Mostré mi disconformidad con el comentario de Valentina dedicándole una mirada fulminante.

– ¿Y cómo se percató usted de que Rico había maquinado este descabellado plan y se había hecho con las cartas?

– La suerte jugó a nuestro favor. Si Clara no se hubiese dejado el teléfono móvil en el despacho que utilizaba su padre, nadie habría entrado en él hasta la mañana siguiente para descubrir la ventana forzada y los muebles rotos. Con la llegada de la policía, Rico no tuvo tiempo material para salir de aquí con los sobres, por lo que decidió esconderlos en el sótano, un lugar poco frecuentado, hasta que los agentes se hubiesen marchado. No contaba con que, siguiendo su consejo, Clara contratase mis servicios.

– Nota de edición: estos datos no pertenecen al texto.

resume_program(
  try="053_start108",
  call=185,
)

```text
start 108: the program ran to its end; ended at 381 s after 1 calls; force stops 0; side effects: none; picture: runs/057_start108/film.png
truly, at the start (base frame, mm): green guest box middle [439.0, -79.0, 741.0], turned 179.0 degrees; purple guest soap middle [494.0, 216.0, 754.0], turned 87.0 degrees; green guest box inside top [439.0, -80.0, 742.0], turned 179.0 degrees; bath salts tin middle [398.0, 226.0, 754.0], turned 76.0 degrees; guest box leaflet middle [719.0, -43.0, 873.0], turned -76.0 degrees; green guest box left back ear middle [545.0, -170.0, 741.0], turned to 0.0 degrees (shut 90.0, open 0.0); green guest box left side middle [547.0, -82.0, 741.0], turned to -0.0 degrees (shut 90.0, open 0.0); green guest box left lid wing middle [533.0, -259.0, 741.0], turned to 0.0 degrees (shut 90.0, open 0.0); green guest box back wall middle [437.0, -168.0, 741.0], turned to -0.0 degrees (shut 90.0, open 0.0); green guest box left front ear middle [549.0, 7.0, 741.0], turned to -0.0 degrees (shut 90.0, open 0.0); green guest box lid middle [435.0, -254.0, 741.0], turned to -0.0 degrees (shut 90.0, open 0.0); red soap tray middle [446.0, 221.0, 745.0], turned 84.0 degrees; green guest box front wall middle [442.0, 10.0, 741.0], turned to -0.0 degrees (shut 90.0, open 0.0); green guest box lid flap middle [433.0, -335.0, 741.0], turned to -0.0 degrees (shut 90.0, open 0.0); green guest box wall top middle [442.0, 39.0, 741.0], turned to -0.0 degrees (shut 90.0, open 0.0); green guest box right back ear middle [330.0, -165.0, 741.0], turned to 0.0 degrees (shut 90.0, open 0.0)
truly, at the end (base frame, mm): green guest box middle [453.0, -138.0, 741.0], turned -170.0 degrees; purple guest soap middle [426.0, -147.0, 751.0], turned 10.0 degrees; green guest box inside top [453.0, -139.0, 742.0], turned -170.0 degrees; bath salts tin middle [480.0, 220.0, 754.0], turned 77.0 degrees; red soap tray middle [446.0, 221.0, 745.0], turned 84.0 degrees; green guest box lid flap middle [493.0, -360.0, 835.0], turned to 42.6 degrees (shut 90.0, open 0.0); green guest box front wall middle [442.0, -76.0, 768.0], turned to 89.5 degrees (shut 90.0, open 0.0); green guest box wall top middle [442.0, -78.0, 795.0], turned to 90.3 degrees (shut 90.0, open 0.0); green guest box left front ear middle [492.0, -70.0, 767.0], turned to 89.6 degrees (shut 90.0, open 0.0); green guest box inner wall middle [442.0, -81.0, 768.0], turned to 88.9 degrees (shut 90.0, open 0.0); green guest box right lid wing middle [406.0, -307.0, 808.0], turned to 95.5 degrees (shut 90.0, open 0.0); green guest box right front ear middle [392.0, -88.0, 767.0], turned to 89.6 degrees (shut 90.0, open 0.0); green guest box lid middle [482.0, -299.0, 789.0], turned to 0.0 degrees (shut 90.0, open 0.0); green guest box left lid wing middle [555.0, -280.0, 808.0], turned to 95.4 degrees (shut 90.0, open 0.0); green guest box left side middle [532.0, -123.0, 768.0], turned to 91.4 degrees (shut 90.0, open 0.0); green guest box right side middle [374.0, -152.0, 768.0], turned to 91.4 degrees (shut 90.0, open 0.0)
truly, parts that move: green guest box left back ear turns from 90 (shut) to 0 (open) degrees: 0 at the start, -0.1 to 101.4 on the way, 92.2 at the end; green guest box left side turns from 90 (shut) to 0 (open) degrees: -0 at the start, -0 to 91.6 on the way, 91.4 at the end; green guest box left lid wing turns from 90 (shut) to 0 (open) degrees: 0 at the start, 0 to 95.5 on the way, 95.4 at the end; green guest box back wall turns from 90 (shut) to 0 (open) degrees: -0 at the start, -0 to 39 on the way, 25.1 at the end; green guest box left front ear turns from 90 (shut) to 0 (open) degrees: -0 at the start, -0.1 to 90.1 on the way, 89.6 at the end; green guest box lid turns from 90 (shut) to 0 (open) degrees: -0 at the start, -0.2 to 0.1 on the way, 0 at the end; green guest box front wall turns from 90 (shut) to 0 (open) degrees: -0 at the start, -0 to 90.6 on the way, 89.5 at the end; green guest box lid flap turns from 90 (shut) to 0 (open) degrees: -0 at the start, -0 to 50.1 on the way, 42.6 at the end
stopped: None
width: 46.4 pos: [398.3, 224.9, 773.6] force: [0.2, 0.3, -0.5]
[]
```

– Entiendo… – asintió el letrado.

– Pero lo realmente concluyente fueron las marcas de sus zapatos. Calzar un cuarenta ocho no es nada habitual, por lo que, debido a su estatura, comencé a sospechar inmediatamente de Rico. Además, el hecho de encontrar marcas de ese calzado en el parterre del jardín y en el quicio de la ventana forzada del despacho y, de igual modo, hallar las mismas marcas en la entrada de la vivienda y el recibidor, me hicieron pensar que se trataba de la misma persona: alguien que tenía libre acceso a la casa. Si el jardinero no hubiese abonado el jardín, hubiese sido extremadamente complicado llegar a esta conclusión.

Rico maldijo en voz baja.

– Controlamos sus movimientos hasta que nos llevó al sótano. Le pillamos in fraganti, con los sobres en sus manos. Fue entonces cuando arremetió contra nosotros; Afortunadamente, Valentina consiguió zancadillearle. El resto de la historia ya la conocen ustedes – concluí.

Clara Morán avanzó hasta quedar frente a Rico.

– Después de todos estos años… – se quejó -. ¿Por qué lo has hecho?

El inspector Martín entró en escena indicando a Rico que se levantara.

– Entender los motivos por lo que se hacen cosas así es una tarea complicada – aseguró el policía tomando del brazo al hombretón y comunicándole que estaba detenido.

Permanecí junto a Valentina mientras los demás abandonaban la biblioteca.

– ¿Qué será de él? – me preguntó Valentina cuando quedamos a solas.

– No lo sé. Ni me importa – confesé mientras comenzaba a caminar hacia la salida.

– ¿Sabes? Tu trabajo no está tan mal. Y, además, necesitas un ayudante. ¿Qué tengo que hacer para ser detective privado?

– ¡Ni lo sueñes! ¿No quedamos en que querías ser enfermera? – rezongué.

– ¡Eso fue antes de ayer! ¡Pueden pasar muchas cosas en cuarenta y ocho horas!